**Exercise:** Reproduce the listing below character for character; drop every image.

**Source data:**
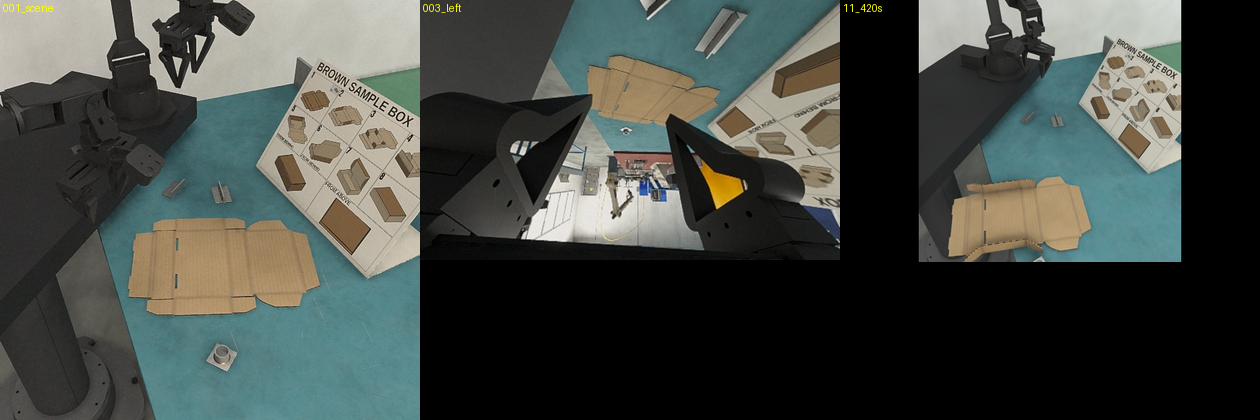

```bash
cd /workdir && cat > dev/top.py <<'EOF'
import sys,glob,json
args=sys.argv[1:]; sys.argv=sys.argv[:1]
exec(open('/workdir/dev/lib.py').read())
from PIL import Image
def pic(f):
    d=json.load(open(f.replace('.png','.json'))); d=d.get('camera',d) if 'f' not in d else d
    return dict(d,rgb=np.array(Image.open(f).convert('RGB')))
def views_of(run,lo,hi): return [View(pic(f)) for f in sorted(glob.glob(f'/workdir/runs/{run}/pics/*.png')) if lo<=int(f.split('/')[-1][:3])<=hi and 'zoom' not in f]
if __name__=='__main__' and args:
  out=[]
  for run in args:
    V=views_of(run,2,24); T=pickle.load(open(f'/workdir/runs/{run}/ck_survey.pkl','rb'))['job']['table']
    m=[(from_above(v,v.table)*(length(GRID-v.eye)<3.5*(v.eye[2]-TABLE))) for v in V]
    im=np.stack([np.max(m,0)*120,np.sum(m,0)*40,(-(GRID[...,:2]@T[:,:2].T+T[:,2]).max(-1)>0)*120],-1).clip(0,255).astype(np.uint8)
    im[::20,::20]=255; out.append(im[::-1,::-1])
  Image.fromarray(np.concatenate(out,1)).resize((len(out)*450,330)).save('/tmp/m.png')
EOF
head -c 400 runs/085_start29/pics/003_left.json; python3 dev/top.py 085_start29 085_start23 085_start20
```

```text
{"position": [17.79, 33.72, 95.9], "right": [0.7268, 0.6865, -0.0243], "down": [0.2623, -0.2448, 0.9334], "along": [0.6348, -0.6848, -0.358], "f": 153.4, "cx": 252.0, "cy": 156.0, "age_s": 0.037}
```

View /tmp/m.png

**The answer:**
```bash
cd /workdir && cat > dev/top.py <<'EOF'
import sys,glob,json
args=sys.argv[1:]; sys.argv=sys.argv[:1]
exec(open('/workdir/dev/lib.py').read())
from PIL import Image
def pic(f):
    d=json.load(open(f.replace('.png','.json'))); d=d.get('camera',d) if 'f' not in d else d
    return dict(d,rgb=np.array(Image.open(f).convert('RGB')))
def views_of(run,lo,hi): return [View(pic(f)) for f in sorted(glob.glob(f'/workdir/runs/{run}/pics/*.png')) if lo<=int(f.split('/')[-1][:3])<=hi and 'zoom' not in f]
if __name__=='__main__' and args:
  out=[]
  for run in args:
    V=views_of(run,2,24); T=pickle.load(open(f'/workdir/runs/{run}/ck_survey.pkl','rb'))['job']['table']
    m=[(from_above(v,v.table)*(length(GRID-v.eye)<3.5*(v.eye[2]-TABLE))) for v in V]
    im=np.stack([np.max(m,0)*120,np.sum(m,0)*40,(-(GRID[...,:2]@T[:,:2].T+T[:,2]).max(-1)>0)*120],-1).clip(0,255).astype(np.uint8)
    im[::20,::20]=255; out.append(im[::-1,::-1])
  Image.fromarray(np.concatenate(out,1)).resize((len(out)*450,330)).save('/tmp/m.png')
EOF
head -c 400 runs/085_start29/pics/003_left.json; python3 dev/top.py 085_start29 085_start23 085_start20
```

```text
{"position": [17.79, 33.72, 95.9], "right": [0.7268, 0.6865, -0.0243], "down": [0.2623, -0.2448, 0.9334], "along": [0.6348, -0.6848, -0.358], "f": 153.4, "cx": 252.0, "cy": 156.0, "age_s": 0.037}
```

View /tmp/m.png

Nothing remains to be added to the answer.